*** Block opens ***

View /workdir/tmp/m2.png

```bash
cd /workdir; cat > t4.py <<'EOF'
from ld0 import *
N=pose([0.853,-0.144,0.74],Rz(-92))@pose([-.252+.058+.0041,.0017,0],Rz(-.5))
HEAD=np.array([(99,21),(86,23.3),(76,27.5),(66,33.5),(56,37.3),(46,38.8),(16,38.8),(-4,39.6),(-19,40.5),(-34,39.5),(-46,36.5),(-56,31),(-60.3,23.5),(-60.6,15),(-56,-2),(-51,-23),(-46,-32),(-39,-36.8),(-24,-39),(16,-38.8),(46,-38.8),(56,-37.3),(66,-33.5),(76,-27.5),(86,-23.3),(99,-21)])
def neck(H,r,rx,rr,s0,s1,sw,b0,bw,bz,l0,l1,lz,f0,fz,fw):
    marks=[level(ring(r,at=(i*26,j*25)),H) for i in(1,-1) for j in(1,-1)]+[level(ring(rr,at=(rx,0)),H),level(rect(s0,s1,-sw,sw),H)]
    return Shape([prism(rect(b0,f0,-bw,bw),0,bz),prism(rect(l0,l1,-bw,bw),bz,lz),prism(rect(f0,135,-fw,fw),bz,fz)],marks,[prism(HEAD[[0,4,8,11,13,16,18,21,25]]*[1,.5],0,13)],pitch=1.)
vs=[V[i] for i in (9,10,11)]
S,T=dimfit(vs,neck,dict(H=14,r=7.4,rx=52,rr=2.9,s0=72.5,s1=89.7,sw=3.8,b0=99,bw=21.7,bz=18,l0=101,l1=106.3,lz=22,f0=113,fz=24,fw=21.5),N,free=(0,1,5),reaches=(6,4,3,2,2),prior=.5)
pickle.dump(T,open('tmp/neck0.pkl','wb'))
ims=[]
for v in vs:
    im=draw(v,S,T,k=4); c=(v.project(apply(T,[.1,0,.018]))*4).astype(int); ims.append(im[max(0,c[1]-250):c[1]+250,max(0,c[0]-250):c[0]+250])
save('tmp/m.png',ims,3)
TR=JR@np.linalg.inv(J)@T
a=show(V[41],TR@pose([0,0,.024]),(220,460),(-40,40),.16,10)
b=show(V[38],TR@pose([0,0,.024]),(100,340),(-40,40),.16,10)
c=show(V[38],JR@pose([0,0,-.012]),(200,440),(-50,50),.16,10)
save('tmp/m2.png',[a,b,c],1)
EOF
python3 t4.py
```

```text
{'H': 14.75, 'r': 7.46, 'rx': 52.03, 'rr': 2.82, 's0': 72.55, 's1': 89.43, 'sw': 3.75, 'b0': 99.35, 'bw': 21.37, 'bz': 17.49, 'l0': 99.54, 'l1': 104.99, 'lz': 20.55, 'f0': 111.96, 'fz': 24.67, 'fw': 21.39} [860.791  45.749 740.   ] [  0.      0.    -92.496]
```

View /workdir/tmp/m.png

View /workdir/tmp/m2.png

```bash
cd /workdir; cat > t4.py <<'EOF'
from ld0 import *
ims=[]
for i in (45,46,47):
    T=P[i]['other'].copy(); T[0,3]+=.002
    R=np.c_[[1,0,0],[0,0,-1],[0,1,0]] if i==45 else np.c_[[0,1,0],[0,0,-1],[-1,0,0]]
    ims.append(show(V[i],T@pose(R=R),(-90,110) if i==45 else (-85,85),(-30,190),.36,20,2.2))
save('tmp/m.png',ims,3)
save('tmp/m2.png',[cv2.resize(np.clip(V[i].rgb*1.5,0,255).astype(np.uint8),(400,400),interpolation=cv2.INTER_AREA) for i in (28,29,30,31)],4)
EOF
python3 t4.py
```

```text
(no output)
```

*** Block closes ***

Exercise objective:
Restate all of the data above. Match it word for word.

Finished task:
View /workdir/tmp/m2.png

```bash
cd /workdir; cat > t4.py <<'EOF'
from ld0 import *
N=pose([0.853,-0.144,0.74],Rz(-92))@pose([-.252+.058+.0041,.0017,0],Rz(-.5))
HEAD=np.array([(99,21),(86,23.3),(76,27.5),(66,33.5),(56,37.3),(46,38.8),(16,38.8),(-4,39.6),(-19,40.5),(-34,39.5),(-46,36.5),(-56,31),(-60.3,23.5),(-60.6,15),(-56,-2),(-51,-23),(-46,-32),(-39,-36.8),(-24,-39),(16,-38.8),(46,-38.8),(56,-37.3),(66,-33.5),(76,-27.5),(86,-23.3),(99,-21)])
def neck(H,r,rx,rr,s0,s1,sw,b0,bw,bz,l0,l1,lz,f0,fz,fw):
    marks=[level(ring(r,at=(i*26,j*25)),H) for i in(1,-1) for j in(1,-1)]+[level(ring(rr,at=(rx,0)),H),level(rect(s0,s1,-sw,sw),H)]
    return Shape([prism(rect(b0,f0,-bw,bw),0,bz),prism(rect(l0,l1,-bw,bw),bz,lz),prism(rect(f0,135,-fw,fw),bz,fz)],marks,[prism(HEAD[[0,4,8,11,13,16,18,21,25]]*[1,.5],0,13)],pitch=1.)
vs=[V[i] for i in (9,10,11)]
S,T=dimfit(vs,neck,dict(H=14,r=7.4,rx=52,rr=2.9,s0=72.5,s1=89.7,sw=3.8,b0=99,bw=21.7,bz=18,l0=101,l1=106.3,lz=22,f0=113,fz=24,fw=21.5),N,free=(0,1,5),reaches=(6,4,3,2,2),prior=.5)
pickle.dump(T,open('tmp/neck0.pkl','wb'))
ims=[]
for v in vs:
    im=draw(v,S,T,k=4); c=(v.project(apply(T,[.1,0,.018]))*4).astype(int); ims.append(im[max(0,c[1]-250):c[1]+250,max(0,c[0]-250):c[0]+250])
save('tmp/m.png',ims,3)
TR=JR@np.linalg.inv(J)@T
a=show(V[41],TR@pose([0,0,.024]),(220,460),(-40,40),.16,10)
b=show(V[38],TR@pose([0,0,.024]),(100,340),(-40,40),.16,10)
c=show(V[38],JR@pose([0,0,-.012]),(200,440),(-50,50),.16,10)
save('tmp/m2.png',[a,b,c],1)
EOF
python3 t4.py
```

```text
{'H': 14.75, 'r': 7.46, 'rx': 52.03, 'rr': 2.82, 's0': 72.55, 's1': 89.43, 'sw': 3.75, 'b0': 99.35, 'bw': 21.37, 'bz': 17.49, 'l0': 99.54, 'l1': 104.99, 'lz': 20.55, 'f0': 111.96, 'fz': 24.67, 'fw': 21.39} [860.791  45.749 740.   ] [  0.      0.    -92.496]
```

View /workdir/tmp/m.png

View /workdir/tmp/m2.png

```bash
cd /workdir; cat > t4.py <<'EOF'
from ld0 import *
ims=[]
for i in (45,46,47):
    T=P[i]['other'].copy(); T[0,3]+=.002
    R=np.c_[[1,0,0],[0,0,-1],[0,1,0]] if i==45 else np.c_[[0,1,0],[0,0,-1],[-1,0,0]]
    ims.append(show(V[i],T@pose(R=R),(-90,110) if i==45 else (-85,85),(-30,190),.36,20,2.2))
save('tmp/m.png',ims,3)
save('tmp/m2.png',[cv2.resize(np.clip(V[i].rgb*1.5,0,255).astype(np.uint8),(400,400),interpolation=cv2.INTER_AREA) for i in (28,29,30,31)],4)
EOF
python3 t4.py
```

```text
(no output)
```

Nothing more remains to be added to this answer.